So I blinked and summer’s gone. SERIOUSLY. How is it possible for an entire season to just evaporate into thin air?
Mike started his regular fall work schedule this week, and the boys and I are watching the first day of FIRST GRADE race towards us. Oh right, and we’re having a BABY next month. Ready or not baby Micah is on. his. way.
I am so excited for what’s coming this Fall.
Mike started a new tradition this year with the boys. Once a month they have a “boys only” morning with my Dad that usually consists of breakfast and an easy activity they all can share (like Home Depot’s free Saturday morning projects). Mike preps the boys with questions to ask Papa (and himself) about life and they talk. This perhaps, is one of the boys favorite Saturdays of the month.
August’s Boy’s Club happened to be epic. Mike’s Dad was in town, so the boys were able to share the morning with both their Papas. I still can’t believe how amazing it is for the boys to get this kind of experience. Mike and I never had that kind of opportunity with our Grandpas – or our Grandmas for that matter. We’re looking forward to including uncles and even cousins in the months ahead.
These are the kind of moments that lasting family memories are made of and we are so incredibly blessed.
We’ve never taken the boys camping before and when our friends suggested an overnight-boys-only-backyard-camping trip at their house we were all pretty excited. My friend Kim and I hung out and worked, while Mike and Mark and the three boys did really manly outdoorsy kinds of things.
There was fishing and swimming and sleeping outside in a tent under the cool August sky. There were s’mores and laughter and memories added to a bank that’s already full of many, many good things.
Mike and I have known Mark and Kim for the past 18+ years, and it made this momma’s heart so thankful that our boys have begun to create such a special bond. It’s not often you get this puzzle-piece type of familiarity and friendship between everyone in a family, and it’s certainly not something we want to take for granted.
Being the Difference
For the past several years we’ve trekked our way to Bourbonnais for Bears Camp. Being so close to the end of pregnancy we thought it would be better to stick closer to home and instead opted to head over to Soldier Field for Family Fest.
We may never do that again.
Our love for the Chicago Bears runs deep so I won’t get into all the specifics, but I will say that leaving the parking lot at the end of the event was the coup de grace of a very frustrating day. After sitting for over 40 minutes in the exact same place in line (about three feet outside of our original parking spot), I took over the wheel and Mike took a walk to the lot’s exit to see what was going on.
It wasn’t long before we slowly started creeping forward. As we made our way closer to the exit I called Mike to find out where he was and jokingly asked if he was directing traffic.
The first thought that entered my pregnant mind was borderline rage. HOW DARE it be that my husband have to direct traffic at SOLDIER FIELD when we PAID MONEY to park our car!!
And then Jesus came to bring me perspective and I realized there was an incredible teaching moment in this infuriating situation.
We can ALWAYS choose to be the difference.

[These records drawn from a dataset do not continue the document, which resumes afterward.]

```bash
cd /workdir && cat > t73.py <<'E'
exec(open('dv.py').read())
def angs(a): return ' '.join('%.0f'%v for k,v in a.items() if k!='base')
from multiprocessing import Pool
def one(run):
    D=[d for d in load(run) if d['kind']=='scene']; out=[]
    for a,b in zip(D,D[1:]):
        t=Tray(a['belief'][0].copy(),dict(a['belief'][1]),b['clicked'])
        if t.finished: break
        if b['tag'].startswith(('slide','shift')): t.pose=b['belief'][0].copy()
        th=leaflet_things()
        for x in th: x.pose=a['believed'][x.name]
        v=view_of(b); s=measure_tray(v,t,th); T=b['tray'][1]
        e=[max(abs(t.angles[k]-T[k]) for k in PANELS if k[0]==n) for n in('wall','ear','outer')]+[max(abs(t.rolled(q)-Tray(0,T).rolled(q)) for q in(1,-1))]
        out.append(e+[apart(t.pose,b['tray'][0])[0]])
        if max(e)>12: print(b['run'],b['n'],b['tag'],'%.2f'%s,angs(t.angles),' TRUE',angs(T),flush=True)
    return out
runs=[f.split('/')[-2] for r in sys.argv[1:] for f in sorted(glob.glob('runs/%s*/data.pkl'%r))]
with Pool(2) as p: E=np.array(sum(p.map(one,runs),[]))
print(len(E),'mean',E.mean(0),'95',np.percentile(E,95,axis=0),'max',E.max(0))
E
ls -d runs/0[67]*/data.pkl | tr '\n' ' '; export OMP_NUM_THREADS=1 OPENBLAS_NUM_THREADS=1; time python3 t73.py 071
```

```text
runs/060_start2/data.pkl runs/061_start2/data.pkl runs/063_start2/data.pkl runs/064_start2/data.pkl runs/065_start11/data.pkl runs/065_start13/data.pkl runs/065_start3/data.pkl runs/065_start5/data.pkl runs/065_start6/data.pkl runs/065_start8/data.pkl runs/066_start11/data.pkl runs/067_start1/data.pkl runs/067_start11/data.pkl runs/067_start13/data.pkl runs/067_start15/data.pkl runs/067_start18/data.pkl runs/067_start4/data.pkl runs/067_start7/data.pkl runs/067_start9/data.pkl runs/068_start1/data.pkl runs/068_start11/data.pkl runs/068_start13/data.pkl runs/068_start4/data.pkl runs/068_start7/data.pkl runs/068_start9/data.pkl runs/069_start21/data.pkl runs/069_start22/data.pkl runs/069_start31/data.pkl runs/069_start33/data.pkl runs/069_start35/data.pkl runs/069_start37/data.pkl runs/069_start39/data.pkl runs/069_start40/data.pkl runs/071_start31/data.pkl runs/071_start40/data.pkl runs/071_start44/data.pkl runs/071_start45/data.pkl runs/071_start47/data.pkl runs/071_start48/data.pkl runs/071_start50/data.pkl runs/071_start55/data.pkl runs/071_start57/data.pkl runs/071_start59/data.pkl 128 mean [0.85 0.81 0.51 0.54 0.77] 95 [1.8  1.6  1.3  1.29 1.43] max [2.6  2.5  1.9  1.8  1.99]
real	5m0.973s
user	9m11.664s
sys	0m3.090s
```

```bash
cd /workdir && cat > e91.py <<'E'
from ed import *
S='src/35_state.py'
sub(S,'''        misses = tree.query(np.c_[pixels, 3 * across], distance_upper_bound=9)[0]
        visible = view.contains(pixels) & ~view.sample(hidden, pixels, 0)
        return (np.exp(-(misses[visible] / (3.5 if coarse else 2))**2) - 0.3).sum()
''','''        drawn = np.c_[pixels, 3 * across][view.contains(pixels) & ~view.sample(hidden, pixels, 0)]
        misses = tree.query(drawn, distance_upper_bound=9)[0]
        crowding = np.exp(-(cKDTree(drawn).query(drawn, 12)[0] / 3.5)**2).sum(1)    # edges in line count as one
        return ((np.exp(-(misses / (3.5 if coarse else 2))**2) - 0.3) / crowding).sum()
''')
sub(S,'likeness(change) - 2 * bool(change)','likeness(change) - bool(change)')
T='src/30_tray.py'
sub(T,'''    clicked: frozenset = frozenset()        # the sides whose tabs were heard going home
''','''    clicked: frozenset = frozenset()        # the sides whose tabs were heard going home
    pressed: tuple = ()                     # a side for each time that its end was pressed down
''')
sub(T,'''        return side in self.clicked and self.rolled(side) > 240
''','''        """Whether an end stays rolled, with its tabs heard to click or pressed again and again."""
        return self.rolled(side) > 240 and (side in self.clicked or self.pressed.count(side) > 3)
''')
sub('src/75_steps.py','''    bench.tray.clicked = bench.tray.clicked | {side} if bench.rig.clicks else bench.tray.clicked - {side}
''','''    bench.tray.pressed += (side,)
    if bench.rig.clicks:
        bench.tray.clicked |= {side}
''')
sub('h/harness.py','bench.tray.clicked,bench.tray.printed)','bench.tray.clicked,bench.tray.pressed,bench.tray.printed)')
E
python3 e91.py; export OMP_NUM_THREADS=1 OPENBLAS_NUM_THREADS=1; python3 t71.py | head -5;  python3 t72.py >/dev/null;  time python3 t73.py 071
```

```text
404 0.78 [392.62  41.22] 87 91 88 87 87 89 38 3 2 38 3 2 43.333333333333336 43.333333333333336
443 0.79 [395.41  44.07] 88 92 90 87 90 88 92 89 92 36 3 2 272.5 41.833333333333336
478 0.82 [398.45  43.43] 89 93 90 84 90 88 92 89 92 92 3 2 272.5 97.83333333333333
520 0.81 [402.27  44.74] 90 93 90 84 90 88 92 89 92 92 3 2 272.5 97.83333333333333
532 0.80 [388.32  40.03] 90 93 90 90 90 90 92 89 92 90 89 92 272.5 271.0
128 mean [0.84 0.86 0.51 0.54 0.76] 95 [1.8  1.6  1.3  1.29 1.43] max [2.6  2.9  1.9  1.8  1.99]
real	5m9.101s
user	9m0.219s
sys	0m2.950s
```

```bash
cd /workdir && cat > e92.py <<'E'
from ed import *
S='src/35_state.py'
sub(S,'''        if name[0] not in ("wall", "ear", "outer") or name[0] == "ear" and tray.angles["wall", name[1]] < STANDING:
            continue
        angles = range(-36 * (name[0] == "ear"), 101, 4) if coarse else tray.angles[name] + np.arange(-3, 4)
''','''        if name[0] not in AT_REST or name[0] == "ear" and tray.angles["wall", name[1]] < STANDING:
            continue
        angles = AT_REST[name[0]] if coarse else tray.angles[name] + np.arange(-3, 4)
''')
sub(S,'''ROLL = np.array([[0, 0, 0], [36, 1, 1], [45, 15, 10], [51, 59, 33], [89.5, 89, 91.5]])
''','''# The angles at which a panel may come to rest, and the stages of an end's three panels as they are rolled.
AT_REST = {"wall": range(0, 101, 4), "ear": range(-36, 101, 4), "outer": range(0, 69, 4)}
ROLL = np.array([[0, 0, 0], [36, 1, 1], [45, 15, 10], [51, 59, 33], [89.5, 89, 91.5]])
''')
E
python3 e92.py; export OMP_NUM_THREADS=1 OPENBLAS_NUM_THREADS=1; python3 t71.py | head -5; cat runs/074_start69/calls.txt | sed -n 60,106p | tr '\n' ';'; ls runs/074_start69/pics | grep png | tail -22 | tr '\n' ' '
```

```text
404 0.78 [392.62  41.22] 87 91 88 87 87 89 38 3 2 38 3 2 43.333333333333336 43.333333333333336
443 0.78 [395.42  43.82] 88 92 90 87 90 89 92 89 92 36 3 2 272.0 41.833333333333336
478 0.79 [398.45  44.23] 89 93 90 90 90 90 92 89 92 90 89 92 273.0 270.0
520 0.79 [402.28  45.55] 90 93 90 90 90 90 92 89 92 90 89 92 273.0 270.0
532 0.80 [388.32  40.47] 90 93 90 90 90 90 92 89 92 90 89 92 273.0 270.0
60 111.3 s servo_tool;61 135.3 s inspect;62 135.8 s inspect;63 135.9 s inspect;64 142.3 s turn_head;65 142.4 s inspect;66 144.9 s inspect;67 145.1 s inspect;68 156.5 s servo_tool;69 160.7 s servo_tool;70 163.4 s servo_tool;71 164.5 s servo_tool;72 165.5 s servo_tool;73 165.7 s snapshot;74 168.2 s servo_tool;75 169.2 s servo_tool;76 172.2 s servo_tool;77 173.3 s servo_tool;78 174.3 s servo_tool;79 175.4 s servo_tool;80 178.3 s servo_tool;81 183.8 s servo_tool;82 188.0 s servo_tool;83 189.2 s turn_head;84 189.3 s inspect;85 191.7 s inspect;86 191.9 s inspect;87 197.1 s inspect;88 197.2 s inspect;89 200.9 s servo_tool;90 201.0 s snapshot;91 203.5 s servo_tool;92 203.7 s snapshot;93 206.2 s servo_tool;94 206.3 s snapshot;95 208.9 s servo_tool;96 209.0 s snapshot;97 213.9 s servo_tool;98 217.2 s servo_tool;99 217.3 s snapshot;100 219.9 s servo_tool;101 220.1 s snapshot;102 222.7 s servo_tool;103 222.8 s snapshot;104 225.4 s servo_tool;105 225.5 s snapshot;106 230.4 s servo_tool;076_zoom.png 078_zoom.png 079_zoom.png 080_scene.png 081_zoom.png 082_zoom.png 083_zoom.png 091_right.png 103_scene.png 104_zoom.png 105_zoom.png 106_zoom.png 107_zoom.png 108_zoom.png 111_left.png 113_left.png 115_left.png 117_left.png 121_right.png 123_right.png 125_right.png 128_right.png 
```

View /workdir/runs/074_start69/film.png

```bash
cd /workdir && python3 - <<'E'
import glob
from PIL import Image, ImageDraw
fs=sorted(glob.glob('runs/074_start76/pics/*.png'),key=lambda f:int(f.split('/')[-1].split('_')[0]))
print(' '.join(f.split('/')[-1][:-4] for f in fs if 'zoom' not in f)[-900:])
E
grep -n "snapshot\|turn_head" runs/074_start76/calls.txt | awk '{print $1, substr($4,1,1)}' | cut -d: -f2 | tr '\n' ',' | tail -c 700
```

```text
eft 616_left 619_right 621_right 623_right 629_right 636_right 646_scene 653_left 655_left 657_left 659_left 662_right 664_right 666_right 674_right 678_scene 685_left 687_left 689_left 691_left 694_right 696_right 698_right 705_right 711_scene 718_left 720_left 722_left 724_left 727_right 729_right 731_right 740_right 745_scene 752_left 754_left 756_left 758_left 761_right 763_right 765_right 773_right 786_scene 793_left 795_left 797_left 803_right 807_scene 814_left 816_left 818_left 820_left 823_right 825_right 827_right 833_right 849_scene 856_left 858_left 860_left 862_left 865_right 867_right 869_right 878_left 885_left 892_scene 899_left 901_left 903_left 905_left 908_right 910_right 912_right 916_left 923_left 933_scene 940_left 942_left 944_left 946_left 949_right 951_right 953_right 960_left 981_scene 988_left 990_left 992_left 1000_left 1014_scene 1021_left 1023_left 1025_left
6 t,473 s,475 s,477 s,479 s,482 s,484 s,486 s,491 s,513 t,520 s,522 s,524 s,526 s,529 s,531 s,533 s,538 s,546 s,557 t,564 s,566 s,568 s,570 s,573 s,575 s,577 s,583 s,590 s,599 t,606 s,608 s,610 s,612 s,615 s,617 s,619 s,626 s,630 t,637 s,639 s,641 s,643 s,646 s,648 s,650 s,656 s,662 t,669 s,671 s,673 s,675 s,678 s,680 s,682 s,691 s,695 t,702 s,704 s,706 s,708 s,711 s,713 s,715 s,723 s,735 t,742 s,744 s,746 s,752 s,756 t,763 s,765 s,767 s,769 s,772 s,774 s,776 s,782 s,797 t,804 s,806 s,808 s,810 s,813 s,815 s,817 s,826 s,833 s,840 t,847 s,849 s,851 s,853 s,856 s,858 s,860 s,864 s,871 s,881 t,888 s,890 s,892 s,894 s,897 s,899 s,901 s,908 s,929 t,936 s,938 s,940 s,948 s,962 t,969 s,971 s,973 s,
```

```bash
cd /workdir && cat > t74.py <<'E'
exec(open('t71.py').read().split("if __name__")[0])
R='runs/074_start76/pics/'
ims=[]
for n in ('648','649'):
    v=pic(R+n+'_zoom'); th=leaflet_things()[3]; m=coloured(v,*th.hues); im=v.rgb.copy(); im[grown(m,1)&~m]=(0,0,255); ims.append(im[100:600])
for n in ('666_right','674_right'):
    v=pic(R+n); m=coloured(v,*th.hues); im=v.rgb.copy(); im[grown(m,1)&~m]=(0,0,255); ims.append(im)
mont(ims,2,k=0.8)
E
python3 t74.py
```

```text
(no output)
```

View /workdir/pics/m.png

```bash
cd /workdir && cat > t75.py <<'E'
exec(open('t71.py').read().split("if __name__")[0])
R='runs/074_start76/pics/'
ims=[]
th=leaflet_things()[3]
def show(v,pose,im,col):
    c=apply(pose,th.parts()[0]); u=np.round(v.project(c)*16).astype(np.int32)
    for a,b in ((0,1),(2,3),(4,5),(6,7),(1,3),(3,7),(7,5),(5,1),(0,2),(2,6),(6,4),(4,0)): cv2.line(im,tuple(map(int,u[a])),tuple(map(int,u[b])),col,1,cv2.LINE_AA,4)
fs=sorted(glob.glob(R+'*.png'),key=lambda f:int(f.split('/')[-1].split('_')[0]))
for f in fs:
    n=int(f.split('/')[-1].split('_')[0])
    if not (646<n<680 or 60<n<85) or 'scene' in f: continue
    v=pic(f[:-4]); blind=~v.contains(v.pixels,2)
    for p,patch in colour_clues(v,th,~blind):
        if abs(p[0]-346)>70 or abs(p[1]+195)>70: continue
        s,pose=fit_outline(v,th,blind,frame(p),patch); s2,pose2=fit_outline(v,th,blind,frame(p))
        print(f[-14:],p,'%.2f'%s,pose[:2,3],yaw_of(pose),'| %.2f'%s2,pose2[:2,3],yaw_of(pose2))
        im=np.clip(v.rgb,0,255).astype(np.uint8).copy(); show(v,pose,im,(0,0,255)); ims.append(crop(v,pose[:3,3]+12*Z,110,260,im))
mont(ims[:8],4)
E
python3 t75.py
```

Everyone else in the parking lot was stuck. Everyone else was upset and frustrated. But Mike (and two other fans) were the only ones to actually get out of their cars and do something productive about it, and traffic moved because of it.
There are SO MANY times in life, it’s just easier to sit on the sidelines and point fingers and complain. But that never amounts to more than skyrocketing blood pressure and aggravation. I want to be the kind of person that’s capable of setting aside long days and inconvenient stressful situations to see how I can be an agent of change. Not a passive aggressor.
Mike reminded me so practically it’s always an option to be the difference. It’s always a choice I can make.